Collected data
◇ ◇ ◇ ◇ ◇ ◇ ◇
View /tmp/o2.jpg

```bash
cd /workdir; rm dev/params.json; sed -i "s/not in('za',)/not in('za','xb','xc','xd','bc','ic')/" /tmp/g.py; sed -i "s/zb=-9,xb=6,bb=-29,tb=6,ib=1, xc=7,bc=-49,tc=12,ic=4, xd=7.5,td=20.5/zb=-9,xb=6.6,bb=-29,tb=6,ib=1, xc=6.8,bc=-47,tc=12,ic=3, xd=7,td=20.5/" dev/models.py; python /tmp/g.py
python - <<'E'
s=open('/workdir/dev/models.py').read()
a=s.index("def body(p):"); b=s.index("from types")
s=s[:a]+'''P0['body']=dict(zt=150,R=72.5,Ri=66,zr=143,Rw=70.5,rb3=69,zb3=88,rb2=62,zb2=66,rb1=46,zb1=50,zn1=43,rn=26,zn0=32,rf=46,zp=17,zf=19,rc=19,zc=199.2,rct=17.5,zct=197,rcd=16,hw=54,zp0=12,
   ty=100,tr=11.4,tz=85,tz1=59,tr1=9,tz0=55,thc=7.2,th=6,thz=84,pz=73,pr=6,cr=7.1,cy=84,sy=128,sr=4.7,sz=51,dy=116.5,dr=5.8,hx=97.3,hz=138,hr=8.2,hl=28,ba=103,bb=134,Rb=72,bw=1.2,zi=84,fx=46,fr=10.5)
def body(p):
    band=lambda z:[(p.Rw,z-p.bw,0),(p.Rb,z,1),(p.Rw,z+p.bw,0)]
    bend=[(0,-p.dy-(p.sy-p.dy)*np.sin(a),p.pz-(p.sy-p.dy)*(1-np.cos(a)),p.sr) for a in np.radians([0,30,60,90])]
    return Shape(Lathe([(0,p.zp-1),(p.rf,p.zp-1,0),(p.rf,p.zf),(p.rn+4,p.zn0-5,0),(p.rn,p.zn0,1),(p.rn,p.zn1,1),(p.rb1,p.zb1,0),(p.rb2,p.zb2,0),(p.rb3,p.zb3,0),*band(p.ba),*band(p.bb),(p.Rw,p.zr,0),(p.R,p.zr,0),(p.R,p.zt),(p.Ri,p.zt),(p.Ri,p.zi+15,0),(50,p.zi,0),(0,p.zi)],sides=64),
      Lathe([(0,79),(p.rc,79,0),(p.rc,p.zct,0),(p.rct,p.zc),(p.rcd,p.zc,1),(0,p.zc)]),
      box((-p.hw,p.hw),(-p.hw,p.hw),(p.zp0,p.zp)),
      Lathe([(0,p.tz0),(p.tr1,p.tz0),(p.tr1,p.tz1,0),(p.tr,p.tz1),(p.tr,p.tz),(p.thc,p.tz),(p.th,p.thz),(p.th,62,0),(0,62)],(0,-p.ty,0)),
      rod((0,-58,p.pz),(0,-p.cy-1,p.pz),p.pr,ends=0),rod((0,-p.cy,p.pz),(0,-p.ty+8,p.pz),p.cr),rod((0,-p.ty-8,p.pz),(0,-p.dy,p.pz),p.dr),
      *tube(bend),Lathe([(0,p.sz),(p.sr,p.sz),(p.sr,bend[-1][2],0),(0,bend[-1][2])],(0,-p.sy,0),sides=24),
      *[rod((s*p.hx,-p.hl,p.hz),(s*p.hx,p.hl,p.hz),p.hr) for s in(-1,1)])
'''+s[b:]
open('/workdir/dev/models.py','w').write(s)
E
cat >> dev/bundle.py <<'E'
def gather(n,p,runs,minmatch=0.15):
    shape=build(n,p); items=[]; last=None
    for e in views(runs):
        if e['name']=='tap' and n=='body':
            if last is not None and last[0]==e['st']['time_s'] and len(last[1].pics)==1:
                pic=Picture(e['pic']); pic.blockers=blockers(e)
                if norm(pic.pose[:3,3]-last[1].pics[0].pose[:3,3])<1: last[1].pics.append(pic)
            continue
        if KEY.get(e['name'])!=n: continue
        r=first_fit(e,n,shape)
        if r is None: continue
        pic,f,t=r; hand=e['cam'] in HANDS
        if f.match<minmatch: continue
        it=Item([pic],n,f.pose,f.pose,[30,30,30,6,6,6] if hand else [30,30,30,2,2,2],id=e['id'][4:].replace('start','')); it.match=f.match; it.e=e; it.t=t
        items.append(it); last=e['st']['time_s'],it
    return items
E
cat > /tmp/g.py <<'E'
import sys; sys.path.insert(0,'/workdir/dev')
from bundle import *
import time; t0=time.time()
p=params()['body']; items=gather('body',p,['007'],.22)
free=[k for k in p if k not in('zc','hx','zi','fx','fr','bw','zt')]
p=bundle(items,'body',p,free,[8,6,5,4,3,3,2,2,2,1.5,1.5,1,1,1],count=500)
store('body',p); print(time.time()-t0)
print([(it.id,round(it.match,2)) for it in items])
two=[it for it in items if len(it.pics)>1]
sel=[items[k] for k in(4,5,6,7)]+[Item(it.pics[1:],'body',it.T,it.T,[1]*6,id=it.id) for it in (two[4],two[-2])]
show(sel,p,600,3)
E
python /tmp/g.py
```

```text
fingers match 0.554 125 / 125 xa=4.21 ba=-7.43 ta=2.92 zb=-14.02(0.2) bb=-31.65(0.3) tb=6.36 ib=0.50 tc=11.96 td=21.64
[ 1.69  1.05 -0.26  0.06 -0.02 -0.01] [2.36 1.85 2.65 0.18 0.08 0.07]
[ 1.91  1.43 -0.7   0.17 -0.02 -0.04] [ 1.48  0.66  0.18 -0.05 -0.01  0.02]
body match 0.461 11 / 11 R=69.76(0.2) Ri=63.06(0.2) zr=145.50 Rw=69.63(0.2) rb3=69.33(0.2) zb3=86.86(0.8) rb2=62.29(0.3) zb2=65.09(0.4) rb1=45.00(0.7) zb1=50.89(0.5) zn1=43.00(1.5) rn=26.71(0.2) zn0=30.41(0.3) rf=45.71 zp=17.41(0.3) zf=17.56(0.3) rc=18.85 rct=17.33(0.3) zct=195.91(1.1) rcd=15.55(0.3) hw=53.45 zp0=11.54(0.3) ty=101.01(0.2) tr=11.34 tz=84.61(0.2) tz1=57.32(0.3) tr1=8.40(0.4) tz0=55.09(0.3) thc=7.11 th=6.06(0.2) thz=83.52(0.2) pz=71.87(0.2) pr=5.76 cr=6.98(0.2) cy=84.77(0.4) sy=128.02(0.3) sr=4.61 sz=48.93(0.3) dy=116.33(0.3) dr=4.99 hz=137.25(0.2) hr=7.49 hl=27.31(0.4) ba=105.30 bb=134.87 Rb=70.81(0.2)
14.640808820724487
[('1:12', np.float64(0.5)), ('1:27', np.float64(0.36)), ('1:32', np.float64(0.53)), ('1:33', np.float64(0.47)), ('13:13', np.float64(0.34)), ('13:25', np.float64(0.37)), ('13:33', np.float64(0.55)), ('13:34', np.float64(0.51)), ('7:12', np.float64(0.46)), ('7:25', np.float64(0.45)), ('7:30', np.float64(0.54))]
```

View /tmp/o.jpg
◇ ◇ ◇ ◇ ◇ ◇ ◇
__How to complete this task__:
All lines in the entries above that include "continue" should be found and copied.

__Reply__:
            continue
        if KEY.get(e['name'])!=n: continue
        if r is None: continue
        if f.match<minmatch: continue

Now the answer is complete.